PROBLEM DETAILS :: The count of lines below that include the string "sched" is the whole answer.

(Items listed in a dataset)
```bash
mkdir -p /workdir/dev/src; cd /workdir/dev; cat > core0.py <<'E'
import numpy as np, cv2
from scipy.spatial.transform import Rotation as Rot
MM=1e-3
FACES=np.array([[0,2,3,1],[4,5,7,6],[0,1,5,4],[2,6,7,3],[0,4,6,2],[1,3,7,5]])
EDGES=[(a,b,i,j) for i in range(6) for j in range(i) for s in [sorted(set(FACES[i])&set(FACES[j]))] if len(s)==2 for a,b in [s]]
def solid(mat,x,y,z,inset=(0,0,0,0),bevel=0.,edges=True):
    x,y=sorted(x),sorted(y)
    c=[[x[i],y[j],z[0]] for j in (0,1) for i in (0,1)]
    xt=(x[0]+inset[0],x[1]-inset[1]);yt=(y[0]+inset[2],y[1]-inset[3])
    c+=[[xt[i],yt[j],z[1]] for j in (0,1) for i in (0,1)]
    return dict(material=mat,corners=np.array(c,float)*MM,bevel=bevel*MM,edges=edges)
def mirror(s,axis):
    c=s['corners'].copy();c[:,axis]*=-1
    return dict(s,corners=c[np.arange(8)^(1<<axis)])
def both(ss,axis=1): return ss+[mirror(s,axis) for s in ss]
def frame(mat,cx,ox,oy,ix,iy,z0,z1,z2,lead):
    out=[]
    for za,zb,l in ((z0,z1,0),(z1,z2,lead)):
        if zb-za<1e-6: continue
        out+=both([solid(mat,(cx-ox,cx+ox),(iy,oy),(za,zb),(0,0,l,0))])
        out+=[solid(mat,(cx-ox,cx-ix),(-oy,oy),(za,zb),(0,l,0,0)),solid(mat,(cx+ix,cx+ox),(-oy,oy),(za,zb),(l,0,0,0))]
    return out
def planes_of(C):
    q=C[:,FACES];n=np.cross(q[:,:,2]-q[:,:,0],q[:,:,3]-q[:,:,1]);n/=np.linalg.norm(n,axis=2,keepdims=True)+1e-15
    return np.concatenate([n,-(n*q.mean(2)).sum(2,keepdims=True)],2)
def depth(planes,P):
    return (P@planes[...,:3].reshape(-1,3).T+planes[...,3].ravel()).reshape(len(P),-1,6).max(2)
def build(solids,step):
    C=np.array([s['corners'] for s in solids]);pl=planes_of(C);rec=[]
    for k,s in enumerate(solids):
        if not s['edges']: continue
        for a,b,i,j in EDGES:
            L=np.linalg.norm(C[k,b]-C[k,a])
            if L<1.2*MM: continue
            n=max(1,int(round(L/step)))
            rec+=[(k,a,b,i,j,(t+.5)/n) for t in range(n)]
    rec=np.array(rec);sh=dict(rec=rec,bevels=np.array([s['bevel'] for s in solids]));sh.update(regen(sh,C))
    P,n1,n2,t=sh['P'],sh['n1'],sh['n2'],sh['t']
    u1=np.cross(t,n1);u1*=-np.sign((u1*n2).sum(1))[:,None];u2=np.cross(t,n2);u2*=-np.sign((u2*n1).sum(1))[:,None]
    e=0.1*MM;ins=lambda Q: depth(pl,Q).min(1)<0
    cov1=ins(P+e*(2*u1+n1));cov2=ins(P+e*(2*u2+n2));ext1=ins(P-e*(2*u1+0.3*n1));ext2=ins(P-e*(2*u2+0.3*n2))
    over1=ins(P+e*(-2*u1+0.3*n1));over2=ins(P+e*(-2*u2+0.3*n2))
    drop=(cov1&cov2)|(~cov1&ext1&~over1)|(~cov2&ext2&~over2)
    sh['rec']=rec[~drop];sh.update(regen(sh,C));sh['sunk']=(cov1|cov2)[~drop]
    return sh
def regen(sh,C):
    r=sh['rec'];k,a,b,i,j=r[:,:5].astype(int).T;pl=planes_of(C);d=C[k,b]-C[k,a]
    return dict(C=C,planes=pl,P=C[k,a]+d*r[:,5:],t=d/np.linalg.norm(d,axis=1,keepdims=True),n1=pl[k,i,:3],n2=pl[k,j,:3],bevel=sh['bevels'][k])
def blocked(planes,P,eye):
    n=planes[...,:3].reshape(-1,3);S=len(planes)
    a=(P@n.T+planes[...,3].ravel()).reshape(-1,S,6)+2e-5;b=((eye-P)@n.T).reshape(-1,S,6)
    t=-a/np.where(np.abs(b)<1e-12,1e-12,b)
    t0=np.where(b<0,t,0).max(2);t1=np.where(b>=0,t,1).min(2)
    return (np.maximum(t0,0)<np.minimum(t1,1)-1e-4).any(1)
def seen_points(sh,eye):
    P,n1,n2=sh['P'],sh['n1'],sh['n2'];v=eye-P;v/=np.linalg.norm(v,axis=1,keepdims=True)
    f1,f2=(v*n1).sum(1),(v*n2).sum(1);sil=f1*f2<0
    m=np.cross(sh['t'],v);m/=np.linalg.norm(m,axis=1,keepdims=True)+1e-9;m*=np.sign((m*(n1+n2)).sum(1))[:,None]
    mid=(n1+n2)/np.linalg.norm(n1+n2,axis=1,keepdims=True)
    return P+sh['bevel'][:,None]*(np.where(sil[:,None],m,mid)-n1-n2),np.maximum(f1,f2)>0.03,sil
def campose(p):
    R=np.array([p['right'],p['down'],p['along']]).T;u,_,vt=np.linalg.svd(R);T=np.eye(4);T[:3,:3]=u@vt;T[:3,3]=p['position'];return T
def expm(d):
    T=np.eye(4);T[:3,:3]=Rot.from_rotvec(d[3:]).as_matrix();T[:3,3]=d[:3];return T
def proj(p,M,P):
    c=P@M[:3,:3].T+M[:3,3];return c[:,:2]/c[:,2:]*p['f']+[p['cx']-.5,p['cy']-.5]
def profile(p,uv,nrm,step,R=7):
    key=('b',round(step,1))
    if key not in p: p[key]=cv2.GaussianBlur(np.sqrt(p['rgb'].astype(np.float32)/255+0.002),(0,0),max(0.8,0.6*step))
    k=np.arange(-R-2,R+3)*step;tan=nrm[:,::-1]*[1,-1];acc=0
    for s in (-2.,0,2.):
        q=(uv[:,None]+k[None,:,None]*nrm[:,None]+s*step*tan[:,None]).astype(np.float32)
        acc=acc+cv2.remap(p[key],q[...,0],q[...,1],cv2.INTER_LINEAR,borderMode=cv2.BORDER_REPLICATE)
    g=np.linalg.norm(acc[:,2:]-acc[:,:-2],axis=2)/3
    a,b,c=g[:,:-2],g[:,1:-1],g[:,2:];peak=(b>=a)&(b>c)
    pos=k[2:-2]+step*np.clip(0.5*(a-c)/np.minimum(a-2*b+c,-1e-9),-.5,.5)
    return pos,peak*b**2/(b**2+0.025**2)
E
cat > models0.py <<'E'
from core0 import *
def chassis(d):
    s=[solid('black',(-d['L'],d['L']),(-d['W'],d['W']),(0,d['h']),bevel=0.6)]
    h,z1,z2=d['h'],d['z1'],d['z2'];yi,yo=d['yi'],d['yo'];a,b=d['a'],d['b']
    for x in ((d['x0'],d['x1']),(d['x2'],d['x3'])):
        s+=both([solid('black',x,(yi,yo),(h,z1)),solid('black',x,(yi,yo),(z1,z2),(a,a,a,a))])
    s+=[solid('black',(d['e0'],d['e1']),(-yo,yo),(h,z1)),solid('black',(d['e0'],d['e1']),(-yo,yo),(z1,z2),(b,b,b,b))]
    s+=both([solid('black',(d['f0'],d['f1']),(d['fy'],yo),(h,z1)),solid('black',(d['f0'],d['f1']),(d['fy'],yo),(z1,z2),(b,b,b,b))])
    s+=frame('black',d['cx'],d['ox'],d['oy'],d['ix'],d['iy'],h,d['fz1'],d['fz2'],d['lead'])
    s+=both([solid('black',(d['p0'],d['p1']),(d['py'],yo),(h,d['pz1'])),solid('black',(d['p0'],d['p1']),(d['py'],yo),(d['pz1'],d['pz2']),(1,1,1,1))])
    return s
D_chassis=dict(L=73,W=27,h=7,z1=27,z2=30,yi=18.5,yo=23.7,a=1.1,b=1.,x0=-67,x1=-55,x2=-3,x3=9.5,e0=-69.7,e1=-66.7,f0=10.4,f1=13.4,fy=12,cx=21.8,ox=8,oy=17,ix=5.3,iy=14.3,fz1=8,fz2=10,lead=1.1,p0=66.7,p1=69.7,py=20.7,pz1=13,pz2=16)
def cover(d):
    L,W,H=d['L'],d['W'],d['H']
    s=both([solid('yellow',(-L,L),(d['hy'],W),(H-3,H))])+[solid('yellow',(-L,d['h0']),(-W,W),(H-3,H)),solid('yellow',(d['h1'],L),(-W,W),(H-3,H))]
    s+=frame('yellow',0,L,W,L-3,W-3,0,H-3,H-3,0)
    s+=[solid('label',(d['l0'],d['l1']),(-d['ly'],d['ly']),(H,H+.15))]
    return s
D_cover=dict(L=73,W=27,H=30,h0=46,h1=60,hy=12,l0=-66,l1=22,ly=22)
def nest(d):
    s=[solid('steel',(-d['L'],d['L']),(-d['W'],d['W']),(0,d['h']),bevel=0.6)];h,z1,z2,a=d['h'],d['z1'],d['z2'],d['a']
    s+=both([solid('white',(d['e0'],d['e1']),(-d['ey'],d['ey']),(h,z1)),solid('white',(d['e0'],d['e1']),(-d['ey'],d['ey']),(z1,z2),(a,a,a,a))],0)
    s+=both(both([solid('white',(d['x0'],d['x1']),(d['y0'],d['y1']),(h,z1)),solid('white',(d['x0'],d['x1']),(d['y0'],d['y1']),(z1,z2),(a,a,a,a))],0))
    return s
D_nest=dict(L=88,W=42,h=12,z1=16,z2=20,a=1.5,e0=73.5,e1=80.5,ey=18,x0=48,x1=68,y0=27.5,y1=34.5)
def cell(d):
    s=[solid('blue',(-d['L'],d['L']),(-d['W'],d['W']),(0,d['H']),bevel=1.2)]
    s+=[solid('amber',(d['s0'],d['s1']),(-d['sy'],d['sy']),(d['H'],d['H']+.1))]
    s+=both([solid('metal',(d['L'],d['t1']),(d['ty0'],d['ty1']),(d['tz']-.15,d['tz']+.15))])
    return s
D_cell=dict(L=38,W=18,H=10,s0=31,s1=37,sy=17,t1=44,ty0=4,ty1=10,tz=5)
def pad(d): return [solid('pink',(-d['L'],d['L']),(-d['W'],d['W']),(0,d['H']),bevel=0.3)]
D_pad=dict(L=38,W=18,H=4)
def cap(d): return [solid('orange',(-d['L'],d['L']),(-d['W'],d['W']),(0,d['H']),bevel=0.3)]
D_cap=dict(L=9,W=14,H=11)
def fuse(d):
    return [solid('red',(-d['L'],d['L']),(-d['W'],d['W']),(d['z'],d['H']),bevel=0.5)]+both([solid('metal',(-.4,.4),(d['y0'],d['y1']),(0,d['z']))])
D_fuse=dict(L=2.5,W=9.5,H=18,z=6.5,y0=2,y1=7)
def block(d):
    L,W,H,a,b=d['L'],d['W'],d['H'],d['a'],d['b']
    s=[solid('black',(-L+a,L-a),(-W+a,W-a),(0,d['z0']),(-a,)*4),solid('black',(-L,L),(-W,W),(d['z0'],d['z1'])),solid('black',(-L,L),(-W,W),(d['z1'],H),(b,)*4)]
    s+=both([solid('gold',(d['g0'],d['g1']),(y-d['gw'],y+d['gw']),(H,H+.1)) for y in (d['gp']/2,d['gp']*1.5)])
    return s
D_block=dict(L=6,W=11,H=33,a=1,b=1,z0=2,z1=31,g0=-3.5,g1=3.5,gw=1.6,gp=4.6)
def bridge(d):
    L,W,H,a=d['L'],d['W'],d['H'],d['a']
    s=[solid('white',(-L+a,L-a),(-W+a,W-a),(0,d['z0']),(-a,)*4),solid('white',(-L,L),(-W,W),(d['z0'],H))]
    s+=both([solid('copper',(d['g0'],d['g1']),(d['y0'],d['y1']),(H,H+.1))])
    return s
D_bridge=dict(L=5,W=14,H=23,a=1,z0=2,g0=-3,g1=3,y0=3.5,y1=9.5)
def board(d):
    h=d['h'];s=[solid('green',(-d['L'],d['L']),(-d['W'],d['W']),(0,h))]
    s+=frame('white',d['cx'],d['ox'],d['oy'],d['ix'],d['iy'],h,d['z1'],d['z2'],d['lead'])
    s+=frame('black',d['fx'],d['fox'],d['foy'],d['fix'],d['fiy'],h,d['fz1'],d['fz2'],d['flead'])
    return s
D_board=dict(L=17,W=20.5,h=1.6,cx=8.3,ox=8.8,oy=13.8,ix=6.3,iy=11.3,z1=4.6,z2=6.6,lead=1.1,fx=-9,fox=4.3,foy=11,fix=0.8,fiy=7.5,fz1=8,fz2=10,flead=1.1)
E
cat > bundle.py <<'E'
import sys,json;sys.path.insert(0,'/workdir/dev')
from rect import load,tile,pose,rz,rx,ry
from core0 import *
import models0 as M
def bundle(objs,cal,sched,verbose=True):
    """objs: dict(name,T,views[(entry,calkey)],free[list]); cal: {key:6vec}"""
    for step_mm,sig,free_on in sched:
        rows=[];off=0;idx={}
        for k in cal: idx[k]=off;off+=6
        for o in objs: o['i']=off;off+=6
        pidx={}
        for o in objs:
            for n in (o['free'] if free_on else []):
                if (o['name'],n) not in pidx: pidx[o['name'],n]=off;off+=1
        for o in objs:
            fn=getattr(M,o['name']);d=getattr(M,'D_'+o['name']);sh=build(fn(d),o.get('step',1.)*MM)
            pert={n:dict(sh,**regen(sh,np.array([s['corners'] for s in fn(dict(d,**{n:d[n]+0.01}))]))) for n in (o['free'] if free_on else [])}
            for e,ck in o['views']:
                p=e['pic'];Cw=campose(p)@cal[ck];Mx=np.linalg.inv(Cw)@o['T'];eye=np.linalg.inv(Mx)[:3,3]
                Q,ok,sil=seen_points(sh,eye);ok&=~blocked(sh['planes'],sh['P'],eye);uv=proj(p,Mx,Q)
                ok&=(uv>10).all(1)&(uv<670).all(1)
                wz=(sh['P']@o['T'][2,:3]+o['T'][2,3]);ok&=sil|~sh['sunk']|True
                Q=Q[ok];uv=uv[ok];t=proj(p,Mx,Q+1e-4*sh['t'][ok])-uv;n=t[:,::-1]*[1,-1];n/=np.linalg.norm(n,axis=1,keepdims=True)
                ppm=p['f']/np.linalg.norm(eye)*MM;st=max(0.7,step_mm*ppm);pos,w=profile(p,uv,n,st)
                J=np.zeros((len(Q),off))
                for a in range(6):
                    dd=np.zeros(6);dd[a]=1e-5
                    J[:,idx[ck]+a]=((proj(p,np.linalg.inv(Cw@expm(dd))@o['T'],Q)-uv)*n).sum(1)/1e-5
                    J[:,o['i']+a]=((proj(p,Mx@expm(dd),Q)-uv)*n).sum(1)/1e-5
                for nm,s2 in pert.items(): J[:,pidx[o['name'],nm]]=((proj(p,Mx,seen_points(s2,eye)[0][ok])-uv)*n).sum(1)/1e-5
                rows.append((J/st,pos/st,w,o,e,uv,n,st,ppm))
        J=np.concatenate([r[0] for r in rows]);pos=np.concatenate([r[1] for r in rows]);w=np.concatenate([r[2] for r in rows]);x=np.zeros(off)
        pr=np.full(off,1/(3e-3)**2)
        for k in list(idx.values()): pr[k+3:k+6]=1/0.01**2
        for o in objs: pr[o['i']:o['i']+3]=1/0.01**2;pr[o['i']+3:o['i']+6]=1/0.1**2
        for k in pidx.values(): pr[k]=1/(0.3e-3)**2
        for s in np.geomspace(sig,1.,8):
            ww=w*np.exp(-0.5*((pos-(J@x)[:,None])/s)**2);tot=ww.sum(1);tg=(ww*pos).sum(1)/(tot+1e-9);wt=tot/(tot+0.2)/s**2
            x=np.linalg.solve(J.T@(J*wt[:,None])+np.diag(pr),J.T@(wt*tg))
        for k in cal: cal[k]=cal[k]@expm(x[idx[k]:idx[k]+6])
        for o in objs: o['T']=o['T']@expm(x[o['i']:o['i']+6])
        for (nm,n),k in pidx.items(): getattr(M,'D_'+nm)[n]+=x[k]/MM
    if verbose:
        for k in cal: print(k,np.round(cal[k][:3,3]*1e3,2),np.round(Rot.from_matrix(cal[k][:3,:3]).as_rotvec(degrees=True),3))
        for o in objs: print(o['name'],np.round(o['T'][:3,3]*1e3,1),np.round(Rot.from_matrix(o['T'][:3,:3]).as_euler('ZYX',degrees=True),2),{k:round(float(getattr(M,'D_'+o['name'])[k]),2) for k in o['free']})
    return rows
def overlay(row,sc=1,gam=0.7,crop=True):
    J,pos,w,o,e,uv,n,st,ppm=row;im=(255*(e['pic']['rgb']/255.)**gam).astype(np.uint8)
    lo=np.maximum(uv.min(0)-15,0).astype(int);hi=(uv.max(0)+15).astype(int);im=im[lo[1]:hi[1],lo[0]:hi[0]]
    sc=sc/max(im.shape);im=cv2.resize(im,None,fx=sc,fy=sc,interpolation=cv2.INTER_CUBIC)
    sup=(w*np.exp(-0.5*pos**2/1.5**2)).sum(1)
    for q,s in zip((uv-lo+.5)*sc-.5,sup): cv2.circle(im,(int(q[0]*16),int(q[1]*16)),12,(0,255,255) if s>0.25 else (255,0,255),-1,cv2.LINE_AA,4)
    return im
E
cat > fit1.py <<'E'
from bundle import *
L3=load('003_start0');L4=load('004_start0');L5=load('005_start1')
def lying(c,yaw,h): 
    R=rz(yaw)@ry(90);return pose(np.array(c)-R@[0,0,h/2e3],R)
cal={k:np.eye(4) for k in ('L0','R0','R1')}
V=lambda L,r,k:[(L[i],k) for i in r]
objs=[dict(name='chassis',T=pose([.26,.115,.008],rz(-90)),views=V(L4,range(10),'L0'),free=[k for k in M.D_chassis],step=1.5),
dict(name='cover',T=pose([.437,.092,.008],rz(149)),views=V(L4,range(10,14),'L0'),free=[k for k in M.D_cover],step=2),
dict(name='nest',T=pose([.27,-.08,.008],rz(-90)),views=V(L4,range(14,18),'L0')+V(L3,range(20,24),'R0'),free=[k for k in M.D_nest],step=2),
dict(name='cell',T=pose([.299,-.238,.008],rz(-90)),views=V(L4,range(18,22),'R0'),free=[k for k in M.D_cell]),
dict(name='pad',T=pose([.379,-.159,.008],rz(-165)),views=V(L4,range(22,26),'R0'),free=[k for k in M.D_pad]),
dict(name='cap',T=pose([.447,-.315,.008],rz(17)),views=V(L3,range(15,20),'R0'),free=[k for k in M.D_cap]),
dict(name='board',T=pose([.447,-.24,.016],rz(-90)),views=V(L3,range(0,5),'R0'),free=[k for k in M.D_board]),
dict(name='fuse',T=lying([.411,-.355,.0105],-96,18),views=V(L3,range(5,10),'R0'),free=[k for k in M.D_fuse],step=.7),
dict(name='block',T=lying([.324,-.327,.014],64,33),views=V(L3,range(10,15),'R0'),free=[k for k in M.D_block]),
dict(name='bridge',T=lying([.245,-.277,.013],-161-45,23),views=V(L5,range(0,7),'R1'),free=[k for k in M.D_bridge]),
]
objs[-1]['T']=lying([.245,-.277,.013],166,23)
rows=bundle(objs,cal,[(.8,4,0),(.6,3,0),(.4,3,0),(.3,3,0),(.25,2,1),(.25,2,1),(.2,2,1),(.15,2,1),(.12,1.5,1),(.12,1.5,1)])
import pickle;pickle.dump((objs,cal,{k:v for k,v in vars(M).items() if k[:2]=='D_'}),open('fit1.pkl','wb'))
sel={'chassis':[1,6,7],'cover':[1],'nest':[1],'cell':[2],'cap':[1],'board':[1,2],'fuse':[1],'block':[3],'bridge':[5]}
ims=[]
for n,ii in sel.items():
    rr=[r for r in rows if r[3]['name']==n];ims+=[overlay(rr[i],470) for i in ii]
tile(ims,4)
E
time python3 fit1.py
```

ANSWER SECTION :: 2